You have the choice of ten scenes. No two persons will see the same thing, of course, but the parameters remain fairly constant. Further choices on request. Sound, smell, taste, touch, and kinesthesia optional. We are strictly prohibited from employing illegal settings or the use of variable condensers with fluctuating parameters. Tampering with the machinery is punishable by law.

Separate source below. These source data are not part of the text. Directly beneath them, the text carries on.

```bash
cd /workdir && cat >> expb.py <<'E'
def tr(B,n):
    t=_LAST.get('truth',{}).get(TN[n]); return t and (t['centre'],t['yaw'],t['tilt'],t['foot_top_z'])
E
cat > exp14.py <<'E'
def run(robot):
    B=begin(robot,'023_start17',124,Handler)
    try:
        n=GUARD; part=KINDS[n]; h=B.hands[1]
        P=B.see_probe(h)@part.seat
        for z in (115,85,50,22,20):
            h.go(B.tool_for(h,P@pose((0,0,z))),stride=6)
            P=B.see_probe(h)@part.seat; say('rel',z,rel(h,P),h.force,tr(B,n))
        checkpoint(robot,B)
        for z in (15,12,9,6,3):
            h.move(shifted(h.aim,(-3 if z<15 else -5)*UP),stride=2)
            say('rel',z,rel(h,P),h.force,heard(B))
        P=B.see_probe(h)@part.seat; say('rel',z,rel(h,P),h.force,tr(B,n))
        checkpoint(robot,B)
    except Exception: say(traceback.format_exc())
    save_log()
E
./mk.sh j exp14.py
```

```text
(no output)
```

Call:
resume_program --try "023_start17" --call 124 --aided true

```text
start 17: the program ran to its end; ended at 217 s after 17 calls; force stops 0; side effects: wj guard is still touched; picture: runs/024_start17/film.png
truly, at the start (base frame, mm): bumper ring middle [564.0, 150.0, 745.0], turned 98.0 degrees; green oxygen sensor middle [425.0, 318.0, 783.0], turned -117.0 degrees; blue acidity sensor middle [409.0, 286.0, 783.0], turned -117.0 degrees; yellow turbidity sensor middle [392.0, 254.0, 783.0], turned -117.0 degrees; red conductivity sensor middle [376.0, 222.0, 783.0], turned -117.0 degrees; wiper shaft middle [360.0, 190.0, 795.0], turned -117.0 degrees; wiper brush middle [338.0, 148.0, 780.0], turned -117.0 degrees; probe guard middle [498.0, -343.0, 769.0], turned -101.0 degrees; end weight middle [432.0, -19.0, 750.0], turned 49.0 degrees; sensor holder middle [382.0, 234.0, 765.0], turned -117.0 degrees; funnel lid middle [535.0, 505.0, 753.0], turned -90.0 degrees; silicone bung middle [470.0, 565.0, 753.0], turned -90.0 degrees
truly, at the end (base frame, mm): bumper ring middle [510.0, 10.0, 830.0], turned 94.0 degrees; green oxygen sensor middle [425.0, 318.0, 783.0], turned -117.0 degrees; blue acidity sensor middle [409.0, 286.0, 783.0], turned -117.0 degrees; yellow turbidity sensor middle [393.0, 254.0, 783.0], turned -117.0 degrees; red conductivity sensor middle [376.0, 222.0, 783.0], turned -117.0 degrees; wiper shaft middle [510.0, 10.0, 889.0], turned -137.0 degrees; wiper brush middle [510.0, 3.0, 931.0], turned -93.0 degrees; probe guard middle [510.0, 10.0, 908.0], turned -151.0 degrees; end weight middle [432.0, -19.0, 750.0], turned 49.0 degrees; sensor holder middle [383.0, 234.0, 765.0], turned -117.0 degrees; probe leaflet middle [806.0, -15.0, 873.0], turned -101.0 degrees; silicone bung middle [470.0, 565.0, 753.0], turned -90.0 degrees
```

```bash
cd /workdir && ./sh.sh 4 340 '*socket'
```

“But it’s so hard!” said Miss Kira in surprise. “And it’s not real at all!” That always reassures them. At first
It takes considerable effort to operate the Circle of Illusion even with mechanical aid. Voltage beyond that required for threshold stimulation is banned by law; even when employed, it does not diminish the necessity for effort, but in fact increases it proportionately. No more than in life, ladies, can you get something for nothing.
Practice makes perfect.
Miss Kira, as I knew she would, had chosen a flowery meadow with a suggestion of honeymoon; Miss Lira chose a waterfall in a glade. Neither had put in a Man, although an idealized figure of a Man is standard equipment for our pastoral choices (misty, idealized, in the distance, some even see him with wings) and I don’t imagine either sister would ever get much closer.
Miss Lira said they actually had a niece who was actually married to a man.
Miss Kira said a half-niece.
Miss Lira said they had a cousin who worked in the children’s nursery with real children and they had holidays coming and if I use a variable condenser, what’s it to you?
Behind me, though I cannot imagine why, is a full-length mirror, and in this piece of inconstancy I see myself as I was when I left home tonight, or perhaps not, I don’t remember: beautiful, chocolate-colored, naked, gold braided into my white hair. Behind me, bats’ wings.
A mirror, ladies, produces a virtual image, and so does the Device.
Bats’ faces.
Hermaphroditic.
It is no more addicting than thought.
Little snakes waving up from the counter, a forest of them. Unable to stand the sisters’ eyes swimming behind their glasses, myopic Flora and Dora, I changed the office for them, gave them a rug, hung behind them
on the wall original Rembrandts, made them younger, erased them, let the whole room slide, and provided for Dora a bedroom beyond the travel office, a bordello in white and gold baroque, embroidered canopy, goldfish pool, chihuahuas on the marble and bats in the belfry.